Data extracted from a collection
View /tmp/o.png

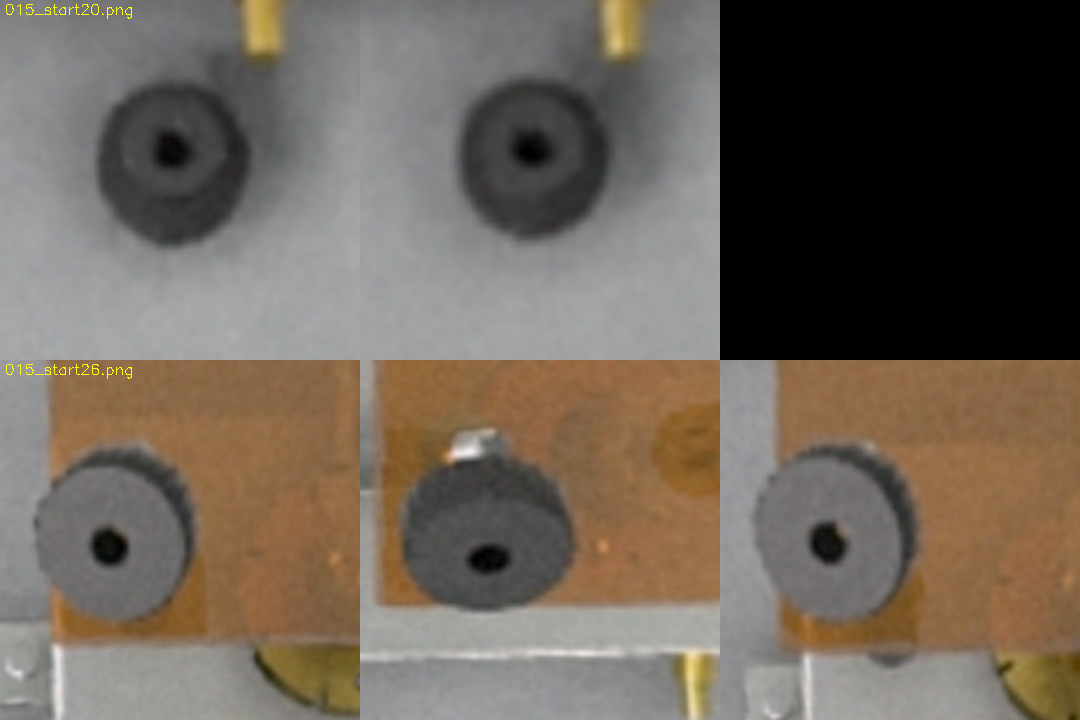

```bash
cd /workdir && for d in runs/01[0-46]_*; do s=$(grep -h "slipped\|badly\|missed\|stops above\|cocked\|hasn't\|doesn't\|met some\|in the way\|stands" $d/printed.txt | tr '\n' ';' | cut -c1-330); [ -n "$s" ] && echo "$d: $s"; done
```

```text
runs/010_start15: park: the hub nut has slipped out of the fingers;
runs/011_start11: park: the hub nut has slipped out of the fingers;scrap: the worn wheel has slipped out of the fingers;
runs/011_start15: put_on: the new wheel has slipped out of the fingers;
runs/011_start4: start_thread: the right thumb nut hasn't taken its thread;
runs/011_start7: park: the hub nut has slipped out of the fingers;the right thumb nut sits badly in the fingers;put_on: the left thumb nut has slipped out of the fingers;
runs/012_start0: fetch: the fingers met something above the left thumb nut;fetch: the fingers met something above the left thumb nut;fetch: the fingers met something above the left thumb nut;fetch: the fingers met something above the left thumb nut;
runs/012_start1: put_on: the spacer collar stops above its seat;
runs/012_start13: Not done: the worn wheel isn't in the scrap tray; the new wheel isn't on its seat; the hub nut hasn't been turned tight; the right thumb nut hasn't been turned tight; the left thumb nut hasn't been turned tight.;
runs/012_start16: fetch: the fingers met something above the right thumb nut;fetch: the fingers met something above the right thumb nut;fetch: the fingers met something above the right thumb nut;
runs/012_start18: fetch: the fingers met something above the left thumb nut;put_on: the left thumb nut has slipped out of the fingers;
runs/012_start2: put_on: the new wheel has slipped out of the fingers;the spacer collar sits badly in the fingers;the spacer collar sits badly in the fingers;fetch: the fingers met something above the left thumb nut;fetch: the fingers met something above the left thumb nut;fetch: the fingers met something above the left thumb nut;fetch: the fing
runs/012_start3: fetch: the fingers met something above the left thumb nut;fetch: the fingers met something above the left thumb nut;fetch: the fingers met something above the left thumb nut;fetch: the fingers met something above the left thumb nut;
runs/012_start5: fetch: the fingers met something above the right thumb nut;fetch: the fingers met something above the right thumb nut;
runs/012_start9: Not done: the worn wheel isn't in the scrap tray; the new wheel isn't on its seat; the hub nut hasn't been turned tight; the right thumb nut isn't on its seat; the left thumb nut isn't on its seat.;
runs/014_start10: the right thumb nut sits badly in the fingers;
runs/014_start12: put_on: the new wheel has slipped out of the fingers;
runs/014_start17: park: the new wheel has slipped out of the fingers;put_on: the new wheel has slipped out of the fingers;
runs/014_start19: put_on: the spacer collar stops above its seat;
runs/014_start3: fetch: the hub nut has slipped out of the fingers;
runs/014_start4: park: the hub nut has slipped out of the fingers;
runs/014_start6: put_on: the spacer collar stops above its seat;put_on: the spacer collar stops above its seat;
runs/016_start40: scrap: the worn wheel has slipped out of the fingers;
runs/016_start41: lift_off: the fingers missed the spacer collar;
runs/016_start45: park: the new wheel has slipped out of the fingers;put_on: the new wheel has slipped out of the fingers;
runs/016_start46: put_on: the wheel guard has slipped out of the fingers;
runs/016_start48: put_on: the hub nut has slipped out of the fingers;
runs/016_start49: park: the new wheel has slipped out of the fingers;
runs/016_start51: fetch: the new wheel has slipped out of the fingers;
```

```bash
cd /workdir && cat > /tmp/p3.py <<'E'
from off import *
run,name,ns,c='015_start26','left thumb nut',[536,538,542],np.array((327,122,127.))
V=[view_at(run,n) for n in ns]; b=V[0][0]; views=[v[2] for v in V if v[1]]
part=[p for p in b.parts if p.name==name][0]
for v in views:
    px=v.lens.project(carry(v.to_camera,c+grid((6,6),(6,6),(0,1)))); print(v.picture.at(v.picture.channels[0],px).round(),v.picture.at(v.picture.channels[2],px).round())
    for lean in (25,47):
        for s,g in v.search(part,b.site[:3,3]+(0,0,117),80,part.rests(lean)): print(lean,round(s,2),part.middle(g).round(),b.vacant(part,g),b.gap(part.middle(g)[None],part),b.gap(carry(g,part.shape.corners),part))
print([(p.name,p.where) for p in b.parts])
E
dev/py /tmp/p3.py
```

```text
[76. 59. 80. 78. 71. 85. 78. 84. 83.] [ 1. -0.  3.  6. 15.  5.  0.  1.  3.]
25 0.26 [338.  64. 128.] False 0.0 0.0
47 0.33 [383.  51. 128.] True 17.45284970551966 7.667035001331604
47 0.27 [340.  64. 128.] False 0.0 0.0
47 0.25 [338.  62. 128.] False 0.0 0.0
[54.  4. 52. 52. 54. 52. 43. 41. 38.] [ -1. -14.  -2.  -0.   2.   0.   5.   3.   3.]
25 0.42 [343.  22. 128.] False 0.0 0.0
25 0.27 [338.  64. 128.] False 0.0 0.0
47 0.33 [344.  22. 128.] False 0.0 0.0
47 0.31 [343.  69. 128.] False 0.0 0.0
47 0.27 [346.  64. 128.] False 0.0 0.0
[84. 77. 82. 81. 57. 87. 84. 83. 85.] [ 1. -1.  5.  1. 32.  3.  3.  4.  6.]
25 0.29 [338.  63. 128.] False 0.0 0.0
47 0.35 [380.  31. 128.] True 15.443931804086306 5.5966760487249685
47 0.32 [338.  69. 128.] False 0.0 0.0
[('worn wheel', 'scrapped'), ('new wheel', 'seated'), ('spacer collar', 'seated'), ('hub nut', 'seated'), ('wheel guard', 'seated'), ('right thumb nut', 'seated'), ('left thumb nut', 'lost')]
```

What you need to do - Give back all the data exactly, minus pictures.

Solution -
View /tmp/o.png


```bash
cd /workdir && for d in runs/01[0-46]_*; do s=$(grep -h "slipped\|badly\|missed\|stops above\|cocked\|hasn't\|doesn't\|met some\|in the way\|stands" $d/printed.txt | tr '\n' ';' | cut -c1-330); [ -n "$s" ] && echo "$d: $s"; done
```

```text
runs/010_start15: park: the hub nut has slipped out of the fingers;
runs/011_start11: park: the hub nut has slipped out of the fingers;scrap: the worn wheel has slipped out of the fingers;
runs/011_start15: put_on: the new wheel has slipped out of the fingers;
runs/011_start4: start_thread: the right thumb nut hasn't taken its thread;
runs/011_start7: park: the hub nut has slipped out of the fingers;the right thumb nut sits badly in the fingers;put_on: the left thumb nut has slipped out of the fingers;
runs/012_start0: fetch: the fingers met something above the left thumb nut;fetch: the fingers met something above the left thumb nut;fetch: the fingers met something above the left thumb nut;fetch: the fingers met something above the left thumb nut;
runs/012_start1: put_on: the spacer collar stops above its seat;
runs/012_start13: Not done: the worn wheel isn't in the scrap tray; the new wheel isn't on its seat; the hub nut hasn't been turned tight; the right thumb nut hasn't been turned tight; the left thumb nut hasn't been turned tight.;
runs/012_start16: fetch: the fingers met something above the right thumb nut;fetch: the fingers met something above the right thumb nut;fetch: the fingers met something above the right thumb nut;
runs/012_start18: fetch: the fingers met something above the left thumb nut;put_on: the left thumb nut has slipped out of the fingers;
runs/012_start2: put_on: the new wheel has slipped out of the fingers;the spacer collar sits badly in the fingers;the spacer collar sits badly in the fingers;fetch: the fingers met something above the left thumb nut;fetch: the fingers met something above the left thumb nut;fetch: the fingers met something above the left thumb nut;fetch: the fing
runs/012_start3: fetch: the fingers met something above the left thumb nut;fetch: the fingers met something above the left thumb nut;fetch: the fingers met something above the left thumb nut;fetch: the fingers met something above the left thumb nut;
runs/012_start5: fetch: the fingers met something above the right thumb nut;fetch: the fingers met something above the right thumb nut;
runs/012_start9: Not done: the worn wheel isn't in the scrap tray; the new wheel isn't on its seat; the hub nut hasn't been turned tight; the right thumb nut isn't on its seat; the left thumb nut isn't on its seat.;
runs/014_start10: the right thumb nut sits badly in the fingers;
runs/014_start12: put_on: the new wheel has slipped out of the fingers;
runs/014_start17: park: the new wheel has slipped out of the fingers;put_on: the new wheel has slipped out of the fingers;
runs/014_start19: put_on: the spacer collar stops above its seat;
runs/014_start3: fetch: the hub nut has slipped out of the fingers;
runs/014_start4: park: the hub nut has slipped out of the fingers;
runs/014_start6: put_on: the spacer collar stops above its seat;put_on: the spacer collar stops above its seat;
runs/016_start40: scrap: the worn wheel has slipped out of the fingers;
runs/016_start41: lift_off: the fingers missed the spacer collar;
runs/016_start45: park: the new wheel has slipped out of the fingers;put_on: the new wheel has slipped out of the fingers;
runs/016_start46: put_on: the wheel guard has slipped out of the fingers;
runs/016_start48: put_on: the hub nut has slipped out of the fingers;
runs/016_start49: park: the new wheel has slipped out of the fingers;
runs/016_start51: fetch: the new wheel has slipped out of the fingers;
```

```bash
cd /workdir && cat > /tmp/p3.py <<'E'
from off import *
run,name,ns,c='015_start26','left thumb nut',[536,538,542],np.array((327,122,127.))
V=[view_at(run,n) for n in ns]; b=V[0][0]; views=[v[2] for v in V if v[1]]
part=[p for p in b.parts if p.name==name][0]
for v in views:
    px=v.lens.project(carry(v.to_camera,c+grid((6,6),(6,6),(0,1)))); print(v.picture.at(v.picture.channels[0],px).round(),v.picture.at(v.picture.channels[2],px).round())
    for lean in (25,47):
        for s,g in v.search(part,b.site[:3,3]+(0,0,117),80,part.rests(lean)): print(lean,round(s,2),part.middle(g).round(),b.vacant(part,g),b.gap(part.middle(g)[None],part),b.gap(carry(g,part.shape.corners),part))
print([(p.name,p.where) for p in b.parts])
E
dev/py /tmp/p3.py
```

```text
[76. 59. 80. 78. 71. 85. 78. 84. 83.] [ 1. -0.  3.  6. 15.  5.  0.  1.  3.]
25 0.26 [338.  64. 128.] False 0.0 0.0
47 0.33 [383.  51. 128.] True 17.45284970551966 7.667035001331604
47 0.27 [340.  64. 128.] False 0.0 0.0
47 0.25 [338.  62. 128.] False 0.0 0.0
[54.  4. 52. 52. 54. 52. 43. 41. 38.] [ -1. -14.  -2.  -0.   2.   0.   5.   3.   3.]
25 0.42 [343.  22. 128.] False 0.0 0.0
25 0.27 [338.  64. 128.] False 0.0 0.0
47 0.33 [344.  22. 128.] False 0.0 0.0
47 0.31 [343.  69. 128.] False 0.0 0.0
47 0.27 [346.  64. 128.] False 0.0 0.0
[84. 77. 82. 81. 57. 87. 84. 83. 85.] [ 1. -1.  5.  1. 32.  3.  3.  4.  6.]
25 0.29 [338.  63. 128.] False 0.0 0.0
47 0.35 [380.  31. 128.] True 15.443931804086306 5.5966760487249685
47 0.32 [338.  69. 128.] False 0.0 0.0
[('worn wheel', 'scrapped'), ('new wheel', 'seated'), ('spacer collar', 'seated'), ('hub nut', 'seated'), ('wheel guard', 'seated'), ('right thumb nut', 'seated'), ('left thumb nut', 'lost')]
```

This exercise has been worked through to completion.